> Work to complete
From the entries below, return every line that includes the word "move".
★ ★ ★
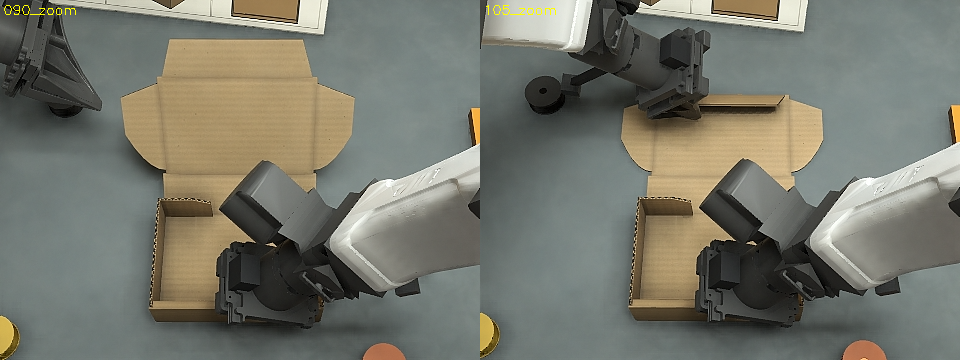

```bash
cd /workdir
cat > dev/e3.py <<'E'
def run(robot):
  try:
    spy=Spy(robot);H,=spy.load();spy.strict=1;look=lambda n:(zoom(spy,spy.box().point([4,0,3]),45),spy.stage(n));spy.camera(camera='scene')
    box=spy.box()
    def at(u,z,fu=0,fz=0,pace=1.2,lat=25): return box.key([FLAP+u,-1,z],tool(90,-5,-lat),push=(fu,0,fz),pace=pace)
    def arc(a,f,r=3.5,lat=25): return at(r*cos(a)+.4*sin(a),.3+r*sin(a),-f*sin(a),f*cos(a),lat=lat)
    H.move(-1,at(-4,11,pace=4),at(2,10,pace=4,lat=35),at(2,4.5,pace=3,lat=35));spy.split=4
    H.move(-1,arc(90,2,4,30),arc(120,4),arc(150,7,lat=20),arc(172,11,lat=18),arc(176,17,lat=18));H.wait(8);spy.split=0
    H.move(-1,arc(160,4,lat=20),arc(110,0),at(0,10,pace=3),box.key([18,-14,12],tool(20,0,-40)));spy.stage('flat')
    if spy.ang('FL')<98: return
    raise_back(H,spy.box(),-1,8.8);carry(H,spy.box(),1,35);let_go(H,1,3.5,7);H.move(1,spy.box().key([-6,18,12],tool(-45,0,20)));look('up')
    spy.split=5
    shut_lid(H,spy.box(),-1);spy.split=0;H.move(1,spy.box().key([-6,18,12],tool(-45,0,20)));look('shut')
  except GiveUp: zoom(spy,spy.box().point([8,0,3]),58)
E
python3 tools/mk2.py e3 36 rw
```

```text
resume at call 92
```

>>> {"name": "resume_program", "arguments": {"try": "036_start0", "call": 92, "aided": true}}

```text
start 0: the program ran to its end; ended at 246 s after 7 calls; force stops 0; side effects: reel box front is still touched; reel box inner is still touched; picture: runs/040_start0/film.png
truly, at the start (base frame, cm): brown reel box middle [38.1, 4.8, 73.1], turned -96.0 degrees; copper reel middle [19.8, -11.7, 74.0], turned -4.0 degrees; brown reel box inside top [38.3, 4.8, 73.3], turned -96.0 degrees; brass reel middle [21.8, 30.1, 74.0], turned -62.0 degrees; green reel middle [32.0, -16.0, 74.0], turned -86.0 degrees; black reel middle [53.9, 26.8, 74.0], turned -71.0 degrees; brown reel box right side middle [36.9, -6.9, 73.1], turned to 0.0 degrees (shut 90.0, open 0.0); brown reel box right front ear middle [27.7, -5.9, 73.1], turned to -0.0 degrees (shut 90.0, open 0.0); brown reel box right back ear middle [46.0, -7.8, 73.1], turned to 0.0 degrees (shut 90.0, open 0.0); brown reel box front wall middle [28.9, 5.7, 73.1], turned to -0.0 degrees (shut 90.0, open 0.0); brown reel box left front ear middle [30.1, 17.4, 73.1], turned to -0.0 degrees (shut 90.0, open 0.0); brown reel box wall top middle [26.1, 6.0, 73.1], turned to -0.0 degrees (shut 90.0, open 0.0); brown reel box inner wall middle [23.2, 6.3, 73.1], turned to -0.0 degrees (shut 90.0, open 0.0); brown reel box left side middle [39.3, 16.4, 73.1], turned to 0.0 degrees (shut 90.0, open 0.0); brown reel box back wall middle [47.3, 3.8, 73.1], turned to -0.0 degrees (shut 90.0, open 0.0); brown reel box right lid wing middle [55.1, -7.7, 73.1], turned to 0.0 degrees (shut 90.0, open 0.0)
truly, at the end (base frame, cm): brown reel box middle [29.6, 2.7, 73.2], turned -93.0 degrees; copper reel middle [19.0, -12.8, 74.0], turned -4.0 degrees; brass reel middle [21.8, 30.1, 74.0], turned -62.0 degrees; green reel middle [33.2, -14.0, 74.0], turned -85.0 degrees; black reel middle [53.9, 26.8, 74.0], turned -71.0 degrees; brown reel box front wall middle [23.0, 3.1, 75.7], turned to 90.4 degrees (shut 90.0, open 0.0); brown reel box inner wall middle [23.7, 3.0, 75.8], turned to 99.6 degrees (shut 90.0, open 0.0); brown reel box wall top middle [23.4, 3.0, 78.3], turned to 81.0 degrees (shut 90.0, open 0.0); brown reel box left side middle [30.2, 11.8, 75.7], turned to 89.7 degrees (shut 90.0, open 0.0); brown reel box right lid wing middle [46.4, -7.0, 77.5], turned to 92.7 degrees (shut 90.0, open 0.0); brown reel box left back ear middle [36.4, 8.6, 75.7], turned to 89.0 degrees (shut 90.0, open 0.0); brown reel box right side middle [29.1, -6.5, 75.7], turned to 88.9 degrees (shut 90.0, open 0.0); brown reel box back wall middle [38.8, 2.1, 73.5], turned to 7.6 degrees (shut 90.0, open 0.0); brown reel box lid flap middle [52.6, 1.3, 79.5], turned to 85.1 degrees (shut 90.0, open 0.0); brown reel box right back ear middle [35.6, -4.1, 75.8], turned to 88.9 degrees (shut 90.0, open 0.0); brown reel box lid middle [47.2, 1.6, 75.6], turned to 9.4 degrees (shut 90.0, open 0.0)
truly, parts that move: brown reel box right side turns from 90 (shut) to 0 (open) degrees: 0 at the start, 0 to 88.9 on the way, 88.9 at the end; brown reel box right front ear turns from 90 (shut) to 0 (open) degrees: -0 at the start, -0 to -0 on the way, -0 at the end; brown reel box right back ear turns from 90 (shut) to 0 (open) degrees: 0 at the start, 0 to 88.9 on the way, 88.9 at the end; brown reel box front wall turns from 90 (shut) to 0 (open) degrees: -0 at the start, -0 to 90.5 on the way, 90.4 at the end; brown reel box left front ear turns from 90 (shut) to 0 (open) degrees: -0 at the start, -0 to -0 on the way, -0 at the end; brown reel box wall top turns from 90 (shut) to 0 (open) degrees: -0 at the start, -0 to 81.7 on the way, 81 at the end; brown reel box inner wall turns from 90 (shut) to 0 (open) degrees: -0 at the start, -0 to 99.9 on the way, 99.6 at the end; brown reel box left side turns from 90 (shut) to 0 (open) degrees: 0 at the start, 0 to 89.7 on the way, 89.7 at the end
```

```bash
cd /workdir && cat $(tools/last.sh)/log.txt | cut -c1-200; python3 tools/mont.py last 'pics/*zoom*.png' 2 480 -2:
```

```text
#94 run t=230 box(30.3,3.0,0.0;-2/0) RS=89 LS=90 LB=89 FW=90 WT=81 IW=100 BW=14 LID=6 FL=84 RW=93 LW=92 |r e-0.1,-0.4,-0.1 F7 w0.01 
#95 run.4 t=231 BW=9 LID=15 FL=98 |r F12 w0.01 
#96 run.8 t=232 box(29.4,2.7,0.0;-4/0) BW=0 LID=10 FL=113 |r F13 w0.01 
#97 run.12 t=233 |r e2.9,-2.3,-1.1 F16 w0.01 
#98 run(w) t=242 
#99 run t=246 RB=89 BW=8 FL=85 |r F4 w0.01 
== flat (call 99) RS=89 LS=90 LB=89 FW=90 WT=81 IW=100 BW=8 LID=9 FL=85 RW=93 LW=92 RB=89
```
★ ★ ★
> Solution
    H.move(-1,at(-4,11,pace=4),at(2,10,pace=4,lat=35),at(2,4.5,pace=3,lat=35));spy.split=4
    H.move(-1,arc(90,2,4,30),arc(120,4),arc(150,7,lat=20),arc(172,11,lat=18),arc(176,17,lat=18));H.wait(8);spy.split=0
    H.move(-1,arc(160,4,lat=20),arc(110,0),at(0,10,pace=3),box.key([18,-14,12],tool(20,0,-40)));spy.stage('flat')
    raise_back(H,spy.box(),-1,8.8);carry(H,spy.box(),1,35);let_go(H,1,3.5,7);H.move(1,spy.box().key([-6,18,12],tool(-45,0,20)));look('up')
    shut_lid(H,spy.box(),-1);spy.split=0;H.move(1,spy.box().key([-6,18,12],tool(-45,0,20)));look('shut')
truly, parts that move: brown reel box right side turns from 90 (shut) to 0 (open) degrees: 0 at the start, 0 to 88.9 on the way, 88.9 at the end; brown reel box right front ear turns from 90 (shut) to 0 (open) degrees: -0 at the start, -0 to -0 on the way, -0 at the end; brown reel box right back ear turns from 90 (shut) to 0 (open) degrees: 0 at the start, 0 to 88.9 on the way, 88.9 at the end; brown reel box front wall turns from 90 (shut) to 0 (open) degrees: -0 at the start, -0 to 90.5 on the way, 90.4 at the end; brown reel box left front ear turns from 90 (shut) to 0 (open) degrees: -0 at the start, -0 to -0 on the way, -0 at the end; brown reel box wall top turns from 90 (shut) to 0 (open) degrees: -0 at the start, -0 to 81.7 on the way, 81 at the end; brown reel box inner wall turns from 90 (shut) to 0 (open) degrees: -0 at the start, -0 to 99.9 on the way, 99.6 at the end; brown reel box left side turns from 90 (shut) to 0 (open) degrees: 0 at the start, 0 to 89.7 on the way, 89.7 at the end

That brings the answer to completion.